I mentioned their work a while back when they were presenting how a BP algorithm (or AMP) could be leveraged into devising a reconstruction for CT. Here is the paper and the attendant implementation: Belief Propagation Reconstruction for Discrete Tomography by Emmanuelle Gouillart, Florent Krzakala, Marc Mezard, Lenka Zdeborová. The abstract reads:
We consider the reconstruction of a two-dimensional discrete image from a set of tomographic measurements corresponding to the Radon projection. Assuming that the image has a structure where neighbouring pixels have a larger probability to take the same value, we follow a Bayesian approach and introduce a fast message-passing reconstruction algorithm based on belief propagation. For numerical results, we specialize to the case of binary tomography.
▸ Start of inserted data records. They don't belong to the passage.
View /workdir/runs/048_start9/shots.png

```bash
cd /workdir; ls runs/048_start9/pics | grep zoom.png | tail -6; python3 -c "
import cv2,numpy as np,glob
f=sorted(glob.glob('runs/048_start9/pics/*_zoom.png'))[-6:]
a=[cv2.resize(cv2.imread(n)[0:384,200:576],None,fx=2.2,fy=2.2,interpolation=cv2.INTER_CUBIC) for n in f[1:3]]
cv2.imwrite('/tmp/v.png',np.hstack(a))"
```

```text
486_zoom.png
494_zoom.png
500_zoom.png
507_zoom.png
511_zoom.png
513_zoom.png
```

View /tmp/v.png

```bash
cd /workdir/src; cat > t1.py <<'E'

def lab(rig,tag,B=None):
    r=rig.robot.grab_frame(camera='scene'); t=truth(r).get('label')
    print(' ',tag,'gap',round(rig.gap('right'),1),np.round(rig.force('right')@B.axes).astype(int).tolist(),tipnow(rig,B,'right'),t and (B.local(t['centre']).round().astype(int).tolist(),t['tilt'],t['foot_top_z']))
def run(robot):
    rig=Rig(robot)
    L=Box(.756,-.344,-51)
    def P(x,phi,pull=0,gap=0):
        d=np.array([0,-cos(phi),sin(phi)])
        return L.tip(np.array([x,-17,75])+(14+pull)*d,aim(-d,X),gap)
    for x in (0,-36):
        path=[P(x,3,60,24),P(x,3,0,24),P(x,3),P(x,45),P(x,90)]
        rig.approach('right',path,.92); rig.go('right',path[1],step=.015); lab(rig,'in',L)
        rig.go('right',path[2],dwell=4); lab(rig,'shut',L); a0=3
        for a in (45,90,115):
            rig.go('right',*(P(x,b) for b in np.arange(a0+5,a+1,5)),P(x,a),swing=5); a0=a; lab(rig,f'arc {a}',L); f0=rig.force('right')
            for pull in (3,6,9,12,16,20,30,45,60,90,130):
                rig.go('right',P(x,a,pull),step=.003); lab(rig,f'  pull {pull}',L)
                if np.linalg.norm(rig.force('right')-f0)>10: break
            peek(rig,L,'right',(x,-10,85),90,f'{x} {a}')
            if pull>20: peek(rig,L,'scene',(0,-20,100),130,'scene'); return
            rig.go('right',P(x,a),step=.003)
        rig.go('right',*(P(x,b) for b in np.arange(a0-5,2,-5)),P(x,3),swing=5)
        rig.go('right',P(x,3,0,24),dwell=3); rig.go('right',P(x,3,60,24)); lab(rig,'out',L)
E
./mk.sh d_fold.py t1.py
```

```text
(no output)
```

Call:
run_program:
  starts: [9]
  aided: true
We test the algorithm on binary synthetic images with different length scales and compare our results against a more usual convex optimization approach. We investigate the reconstruction error as a function of the number of tomographic measurements, corresponding to the number of projection angles. The belief propagation algorithm turns out to be more efficient than the convex-optimization algorithm, both in terms of recovery bounds for noise-free projections, and in terms of reconstruction quality when Gaussian noise is added to the projections.
I note from the paper:
Note that this algorithm is of the embarrassingly parallel type, since each line µ can be handled separately when computing line 7 in the above pseudo-code. This could be used to speed up the algorithm by solving each line separately on diﬀerent cores
An implementation of this algorithm is available on Github here. Three weeks ago, this group advertized for two postdocs.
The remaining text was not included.